Cherokee Nation Tribal Councilor for the at-large district
- In office August 14, 2015 – August 13, 2019
- Preceded by: Julia Coates
- Succeeded by: Julia Coates

Personal details
- Born: Wanda Claphan Tahlequah, Oklahoma, U.S.
- Citizenship: Cherokee Nation United States
- Children: 1
- Education: University of Oklahoma

= Wanda Hatfield =

Cherokee educator and politician

Wanda Hatfield (née Claphan) is a Cherokee educator and politician who served as an At-Large Tribal Councilor for the Cherokee Nation from 2015 to 2019.

== Career ==
Wanda Hatfield was born at WW Hastings Hospital in Tahlequah, Oklahoma, and grew up in the Cherry Tree Community in Stilwell, Oklahoma. She is the daughter of the Jack Claphan and Carolyn Doublehead Claphan. Her great-great-grandfather, Rabbit Bunch, served as the Cherokee Nation assistant principal chief from 1880 to 1887. Hatfield graduated from Stilwell High School and earned a B.S. in education from the University of Oklahoma. Hatfield married Roger Hatfield and they had one daughter.

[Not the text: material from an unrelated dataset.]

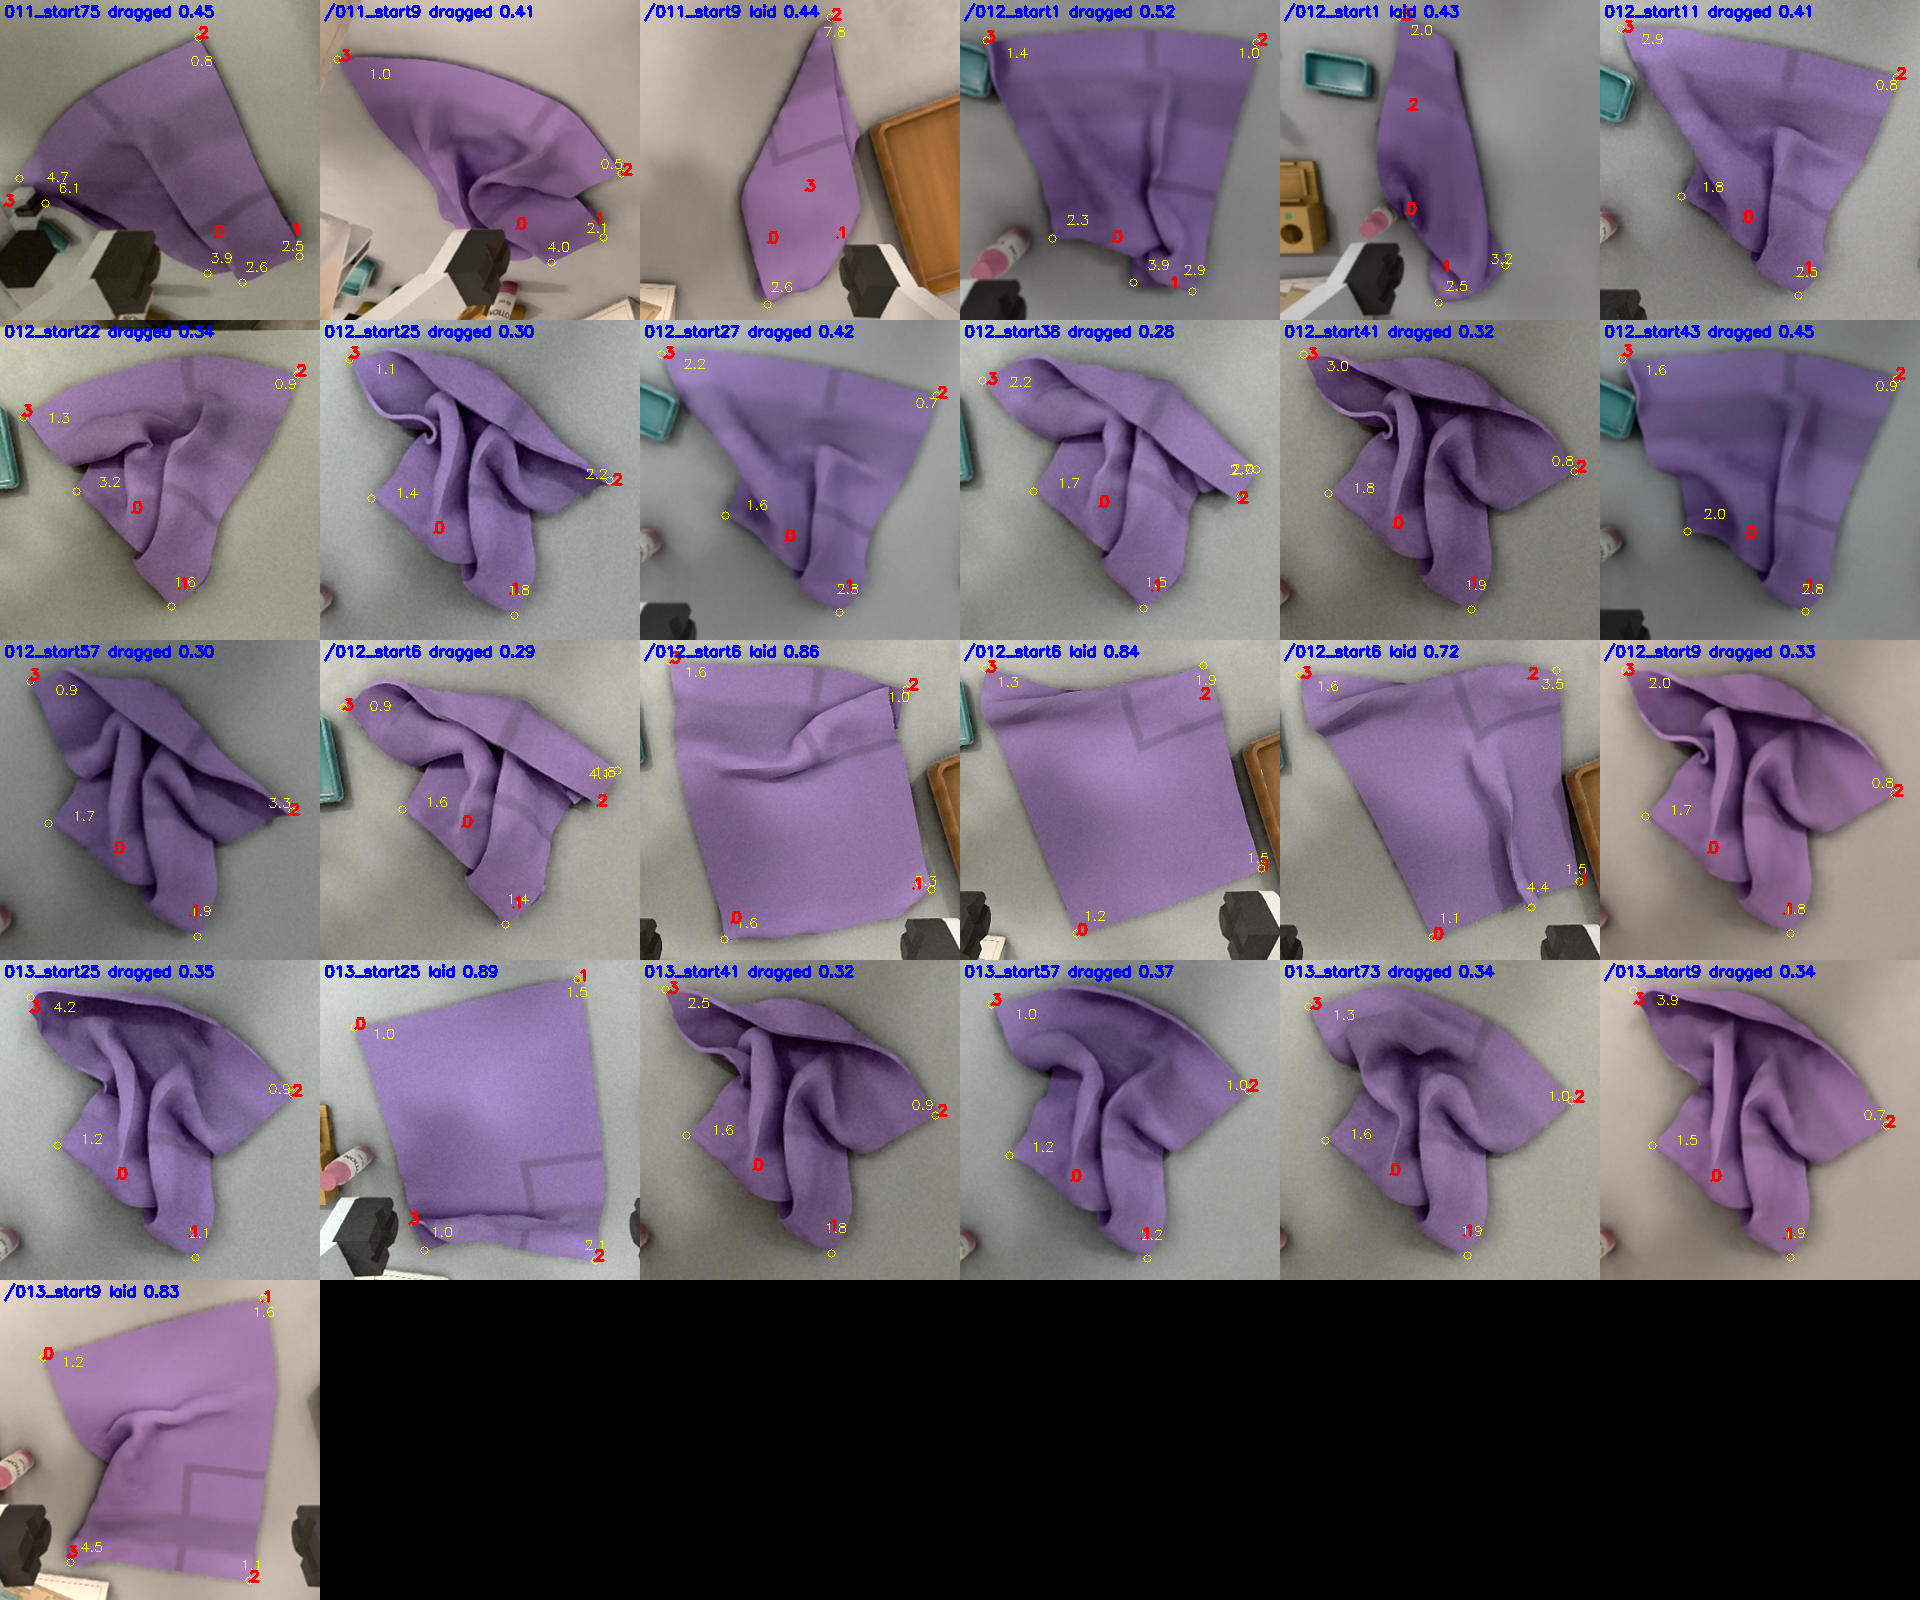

For 28 years, Hatfield taught in the Shawnee and Mid-Del School Districts. In 2015, Hatfield ran for the at-large seat of the Council of the Cherokee Nation. She finished first ahead of Betsy Swimmer and Shane Jett. Hatfield received 1,057 votes, Swimmer 770 votes, and Jett 717 votes. She assumed the position on August 14, 2015. She succeeded Julia Coates who was term-limited. As an At-Large councilor, Hatfield represented Cherokee Nation citizens living outside the tribe's 14-county jurisdiction in northeastern Oklahoma.

During her term, Hatfield was involved in sponsoring legislation, with records showing she sponsored 59 pieces of legislation during her time on the council. She ran for re-election in 2019, seeking to retain her At-Large seat. However, her campaign faced controversy when she was disqualified by the Cherokee Nation Election Commission on April 18, 2019. The disqualification came after a hearing and was related to Hatfield sending checks worth $500 to Cherokee communities in Oregon and California. Following her disqualification, Coates, who had previously held the At-Large seat, ran for the position again and won, returning to the Tribal Council in August 2019.